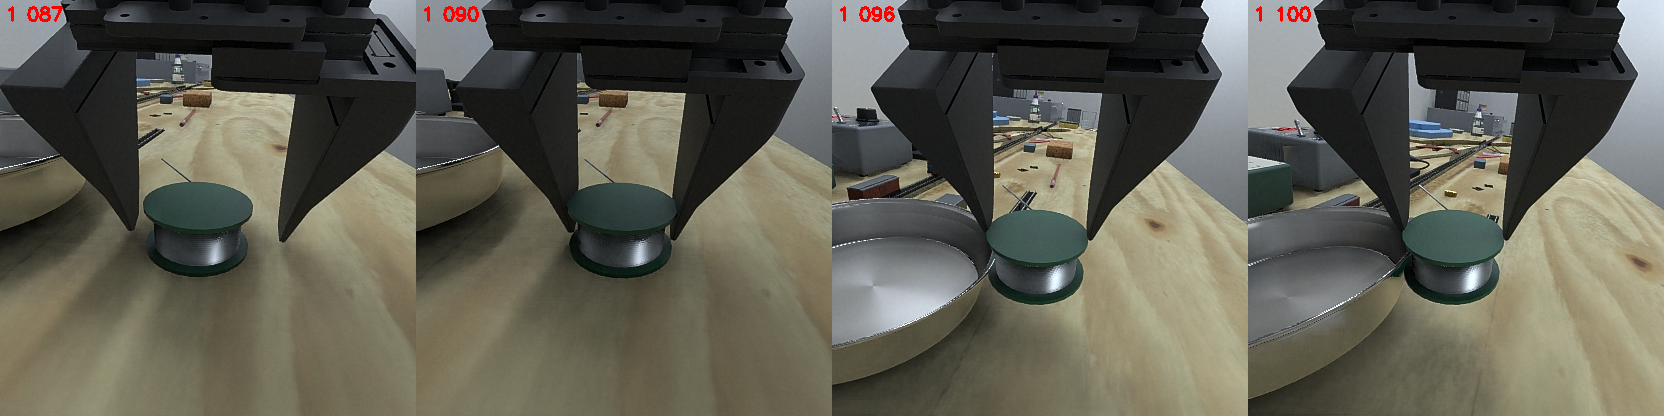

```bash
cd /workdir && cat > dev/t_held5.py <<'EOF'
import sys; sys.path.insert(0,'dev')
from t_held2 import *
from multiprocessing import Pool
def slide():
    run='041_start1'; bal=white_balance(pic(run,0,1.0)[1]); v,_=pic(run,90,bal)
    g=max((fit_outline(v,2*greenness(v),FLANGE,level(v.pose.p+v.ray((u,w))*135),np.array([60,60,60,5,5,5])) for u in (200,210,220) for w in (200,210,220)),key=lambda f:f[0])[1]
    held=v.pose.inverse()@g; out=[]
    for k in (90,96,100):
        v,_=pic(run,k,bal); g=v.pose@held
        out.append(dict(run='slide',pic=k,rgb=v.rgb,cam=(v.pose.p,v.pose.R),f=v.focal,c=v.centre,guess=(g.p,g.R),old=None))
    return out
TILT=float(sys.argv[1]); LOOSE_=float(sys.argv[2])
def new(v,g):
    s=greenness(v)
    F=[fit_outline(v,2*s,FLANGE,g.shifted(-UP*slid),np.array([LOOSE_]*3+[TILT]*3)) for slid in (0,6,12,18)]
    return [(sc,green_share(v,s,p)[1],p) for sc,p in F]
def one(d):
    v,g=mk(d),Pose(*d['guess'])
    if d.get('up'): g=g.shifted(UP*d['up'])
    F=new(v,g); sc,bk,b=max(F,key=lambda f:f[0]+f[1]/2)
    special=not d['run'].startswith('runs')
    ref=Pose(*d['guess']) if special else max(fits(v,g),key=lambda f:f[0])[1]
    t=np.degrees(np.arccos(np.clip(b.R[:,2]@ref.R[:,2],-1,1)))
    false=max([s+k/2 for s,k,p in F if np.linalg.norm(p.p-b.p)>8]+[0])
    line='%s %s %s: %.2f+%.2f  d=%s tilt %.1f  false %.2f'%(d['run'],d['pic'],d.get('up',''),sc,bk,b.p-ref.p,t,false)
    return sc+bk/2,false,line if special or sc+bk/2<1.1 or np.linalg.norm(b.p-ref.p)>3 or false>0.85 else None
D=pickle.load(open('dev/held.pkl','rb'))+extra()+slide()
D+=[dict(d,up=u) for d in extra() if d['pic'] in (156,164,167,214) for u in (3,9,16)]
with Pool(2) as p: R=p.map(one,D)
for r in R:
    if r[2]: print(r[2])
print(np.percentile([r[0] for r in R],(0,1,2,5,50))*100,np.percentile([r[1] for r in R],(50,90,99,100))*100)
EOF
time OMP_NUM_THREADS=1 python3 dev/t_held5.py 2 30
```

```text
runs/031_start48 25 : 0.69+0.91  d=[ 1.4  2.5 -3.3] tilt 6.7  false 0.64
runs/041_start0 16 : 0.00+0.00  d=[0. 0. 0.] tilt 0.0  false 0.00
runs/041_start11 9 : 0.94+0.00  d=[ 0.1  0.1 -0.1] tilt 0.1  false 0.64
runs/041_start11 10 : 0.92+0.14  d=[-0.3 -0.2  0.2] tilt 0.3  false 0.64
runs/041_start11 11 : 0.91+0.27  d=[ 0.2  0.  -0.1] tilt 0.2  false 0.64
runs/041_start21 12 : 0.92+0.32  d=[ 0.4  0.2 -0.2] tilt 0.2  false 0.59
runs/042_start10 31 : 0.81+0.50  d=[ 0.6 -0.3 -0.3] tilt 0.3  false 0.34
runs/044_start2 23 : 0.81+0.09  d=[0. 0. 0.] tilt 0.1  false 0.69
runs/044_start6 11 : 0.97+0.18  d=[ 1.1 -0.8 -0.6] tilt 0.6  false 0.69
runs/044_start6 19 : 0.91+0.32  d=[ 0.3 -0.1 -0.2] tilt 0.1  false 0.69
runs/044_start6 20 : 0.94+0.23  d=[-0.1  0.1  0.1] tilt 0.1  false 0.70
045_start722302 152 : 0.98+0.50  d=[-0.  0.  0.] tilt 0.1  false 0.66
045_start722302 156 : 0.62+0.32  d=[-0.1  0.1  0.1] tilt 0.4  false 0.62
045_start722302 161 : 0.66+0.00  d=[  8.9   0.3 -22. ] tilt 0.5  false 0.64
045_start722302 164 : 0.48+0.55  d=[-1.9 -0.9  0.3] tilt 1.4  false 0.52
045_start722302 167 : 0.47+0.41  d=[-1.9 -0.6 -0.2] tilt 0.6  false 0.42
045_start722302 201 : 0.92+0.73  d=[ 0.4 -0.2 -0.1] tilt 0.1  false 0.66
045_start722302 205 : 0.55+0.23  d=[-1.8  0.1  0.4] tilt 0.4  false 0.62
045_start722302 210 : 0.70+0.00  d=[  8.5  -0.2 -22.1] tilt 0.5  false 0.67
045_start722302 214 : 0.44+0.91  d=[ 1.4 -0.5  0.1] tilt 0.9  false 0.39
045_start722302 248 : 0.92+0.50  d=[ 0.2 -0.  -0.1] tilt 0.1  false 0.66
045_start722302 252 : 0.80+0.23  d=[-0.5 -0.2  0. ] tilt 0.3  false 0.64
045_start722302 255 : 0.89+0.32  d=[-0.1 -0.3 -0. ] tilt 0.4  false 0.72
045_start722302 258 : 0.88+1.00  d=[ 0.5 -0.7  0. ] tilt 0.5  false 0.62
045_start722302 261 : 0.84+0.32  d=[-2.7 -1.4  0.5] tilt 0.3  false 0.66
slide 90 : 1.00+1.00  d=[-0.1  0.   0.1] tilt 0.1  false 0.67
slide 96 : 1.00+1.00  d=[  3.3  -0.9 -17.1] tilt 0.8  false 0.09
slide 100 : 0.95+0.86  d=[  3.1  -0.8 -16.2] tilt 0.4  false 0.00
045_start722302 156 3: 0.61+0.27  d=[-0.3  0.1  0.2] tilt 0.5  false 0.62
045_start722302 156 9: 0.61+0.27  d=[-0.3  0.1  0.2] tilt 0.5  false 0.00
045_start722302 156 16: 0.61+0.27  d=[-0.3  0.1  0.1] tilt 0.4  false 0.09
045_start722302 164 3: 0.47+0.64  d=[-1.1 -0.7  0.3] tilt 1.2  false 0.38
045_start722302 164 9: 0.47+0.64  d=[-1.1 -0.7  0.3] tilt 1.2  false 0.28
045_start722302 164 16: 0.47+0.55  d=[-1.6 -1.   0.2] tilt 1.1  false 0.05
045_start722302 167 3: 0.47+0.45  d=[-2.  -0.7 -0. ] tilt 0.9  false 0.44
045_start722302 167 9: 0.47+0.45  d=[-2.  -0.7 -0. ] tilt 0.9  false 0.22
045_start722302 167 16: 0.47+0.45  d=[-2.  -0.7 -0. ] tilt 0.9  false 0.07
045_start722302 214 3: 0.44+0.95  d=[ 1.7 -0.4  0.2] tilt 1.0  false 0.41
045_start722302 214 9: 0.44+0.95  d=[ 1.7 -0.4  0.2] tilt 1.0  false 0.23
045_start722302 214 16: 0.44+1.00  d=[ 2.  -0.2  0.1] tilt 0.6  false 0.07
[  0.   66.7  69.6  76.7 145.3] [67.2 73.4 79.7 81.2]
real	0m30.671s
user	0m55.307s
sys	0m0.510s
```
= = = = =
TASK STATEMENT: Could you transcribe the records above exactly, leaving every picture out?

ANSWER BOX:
```bash
cd /workdir && cat > dev/t_held5.py <<'EOF'
import sys; sys.path.insert(0,'dev')
from t_held2 import *
from multiprocessing import Pool
def slide():
    run='041_start1'; bal=white_balance(pic(run,0,1.0)[1]); v,_=pic(run,90,bal)
    g=max((fit_outline(v,2*greenness(v),FLANGE,level(v.pose.p+v.ray((u,w))*135),np.array([60,60,60,5,5,5])) for u in (200,210,220) for w in (200,210,220)),key=lambda f:f[0])[1]
    held=v.pose.inverse()@g; out=[]
    for k in (90,96,100):
        v,_=pic(run,k,bal); g=v.pose@held
        out.append(dict(run='slide',pic=k,rgb=v.rgb,cam=(v.pose.p,v.pose.R),f=v.focal,c=v.centre,guess=(g.p,g.R),old=None))
    return out
TILT=float(sys.argv[1]); LOOSE_=float(sys.argv[2])
def new(v,g):
    s=greenness(v)
    F=[fit_outline(v,2*s,FLANGE,g.shifted(-UP*slid),np.array([LOOSE_]*3+[TILT]*3)) for slid in (0,6,12,18)]
    return [(sc,green_share(v,s,p)[1],p) for sc,p in F]
def one(d):
    v,g=mk(d),Pose(*d['guess'])
    if d.get('up'): g=g.shifted(UP*d['up'])
    F=new(v,g); sc,bk,b=max(F,key=lambda f:f[0]+f[1]/2)
    special=not d['run'].startswith('runs')
    ref=Pose(*d['guess']) if special else max(fits(v,g),key=lambda f:f[0])[1]
    t=np.degrees(np.arccos(np.clip(b.R[:,2]@ref.R[:,2],-1,1)))
    false=max([s+k/2 for s,k,p in F if np.linalg.norm(p.p-b.p)>8]+[0])
    line='%s %s %s: %.2f+%.2f  d=%s tilt %.1f  false %.2f'%(d['run'],d['pic'],d.get('up',''),sc,bk,b.p-ref.p,t,false)
    return sc+bk/2,false,line if special or sc+bk/2<1.1 or np.linalg.norm(b.p-ref.p)>3 or false>0.85 else None
D=pickle.load(open('dev/held.pkl','rb'))+extra()+slide()
D+=[dict(d,up=u) for d in extra() if d['pic'] in (156,164,167,214) for u in (3,9,16)]
with Pool(2) as p: R=p.map(one,D)
for r in R:
    if r[2]: print(r[2])
print(np.percentile([r[0] for r in R],(0,1,2,5,50))*100,np.percentile([r[1] for r in R],(50,90,99,100))*100)
EOF
time OMP_NUM_THREADS=1 python3 dev/t_held5.py 2 30
```

```text
runs/031_start48 25 : 0.69+0.91  d=[ 1.4  2.5 -3.3] tilt 6.7  false 0.64
runs/041_start0 16 : 0.00+0.00  d=[0. 0. 0.] tilt 0.0  false 0.00
runs/041_start11 9 : 0.94+0.00  d=[ 0.1  0.1 -0.1] tilt 0.1  false 0.64
runs/041_start11 10 : 0.92+0.14  d=[-0.3 -0.2  0.2] tilt 0.3  false 0.64
runs/041_start11 11 : 0.91+0.27  d=[ 0.2  0.  -0.1] tilt 0.2  false 0.64
runs/041_start21 12 : 0.92+0.32  d=[ 0.4  0.2 -0.2] tilt 0.2  false 0.59
runs/042_start10 31 : 0.81+0.50  d=[ 0.6 -0.3 -0.3] tilt 0.3  false 0.34
runs/044_start2 23 : 0.81+0.09  d=[0. 0. 0.] tilt 0.1  false 0.69
runs/044_start6 11 : 0.97+0.18  d=[ 1.1 -0.8 -0.6] tilt 0.6  false 0.69
runs/044_start6 19 : 0.91+0.32  d=[ 0.3 -0.1 -0.2] tilt 0.1  false 0.69
runs/044_start6 20 : 0.94+0.23  d=[-0.1  0.1  0.1] tilt 0.1  false 0.70
045_start722302 152 : 0.98+0.50  d=[-0.  0.  0.] tilt 0.1  false 0.66
045_start722302 156 : 0.62+0.32  d=[-0.1  0.1  0.1] tilt 0.4  false 0.62
045_start722302 161 : 0.66+0.00  d=[  8.9   0.3 -22. ] tilt 0.5  false 0.64
045_start722302 164 : 0.48+0.55  d=[-1.9 -0.9  0.3] tilt 1.4  false 0.52
045_start722302 167 : 0.47+0.41  d=[-1.9 -0.6 -0.2] tilt 0.6  false 0.42
045_start722302 201 : 0.92+0.73  d=[ 0.4 -0.2 -0.1] tilt 0.1  false 0.66
045_start722302 205 : 0.55+0.23  d=[-1.8  0.1  0.4] tilt 0.4  false 0.62
045_start722302 210 : 0.70+0.00  d=[  8.5  -0.2 -22.1] tilt 0.5  false 0.67
045_start722302 214 : 0.44+0.91  d=[ 1.4 -0.5  0.1] tilt 0.9  false 0.39
045_start722302 248 : 0.92+0.50  d=[ 0.2 -0.  -0.1] tilt 0.1  false 0.66
045_start722302 252 : 0.80+0.23  d=[-0.5 -0.2  0. ] tilt 0.3  false 0.64
045_start722302 255 : 0.89+0.32  d=[-0.1 -0.3 -0. ] tilt 0.4  false 0.72
045_start722302 258 : 0.88+1.00  d=[ 0.5 -0.7  0. ] tilt 0.5  false 0.62
045_start722302 261 : 0.84+0.32  d=[-2.7 -1.4  0.5] tilt 0.3  false 0.66
slide 90 : 1.00+1.00  d=[-0.1  0.   0.1] tilt 0.1  false 0.67
slide 96 : 1.00+1.00  d=[  3.3  -0.9 -17.1] tilt 0.8  false 0.09
slide 100 : 0.95+0.86  d=[  3.1  -0.8 -16.2] tilt 0.4  false 0.00
045_start722302 156 3: 0.61+0.27  d=[-0.3  0.1  0.2] tilt 0.5  false 0.62
045_start722302 156 9: 0.61+0.27  d=[-0.3  0.1  0.2] tilt 0.5  false 0.00
045_start722302 156 16: 0.61+0.27  d=[-0.3  0.1  0.1] tilt 0.4  false 0.09
045_start722302 164 3: 0.47+0.64  d=[-1.1 -0.7  0.3] tilt 1.2  false 0.38
045_start722302 164 9: 0.47+0.64  d=[-1.1 -0.7  0.3] tilt 1.2  false 0.28
045_start722302 164 16: 0.47+0.55  d=[-1.6 -1.   0.2] tilt 1.1  false 0.05
045_start722302 167 3: 0.47+0.45  d=[-2.  -0.7 -0. ] tilt 0.9  false 0.44
045_start722302 167 9: 0.47+0.45  d=[-2.  -0.7 -0. ] tilt 0.9  false 0.22
045_start722302 167 16: 0.47+0.45  d=[-2.  -0.7 -0. ] tilt 0.9  false 0.07
045_start722302 214 3: 0.44+0.95  d=[ 1.7 -0.4  0.2] tilt 1.0  false 0.41
045_start722302 214 9: 0.44+0.95  d=[ 1.7 -0.4  0.2] tilt 1.0  false 0.23
045_start722302 214 16: 0.44+1.00  d=[ 2.  -0.2  0.1] tilt 0.6  false 0.07
[  0.   66.7  69.6  76.7 145.3] [67.2 73.4 79.7 81.2]
real	0m30.671s
user	0m55.307s
sys	0m0.510s
```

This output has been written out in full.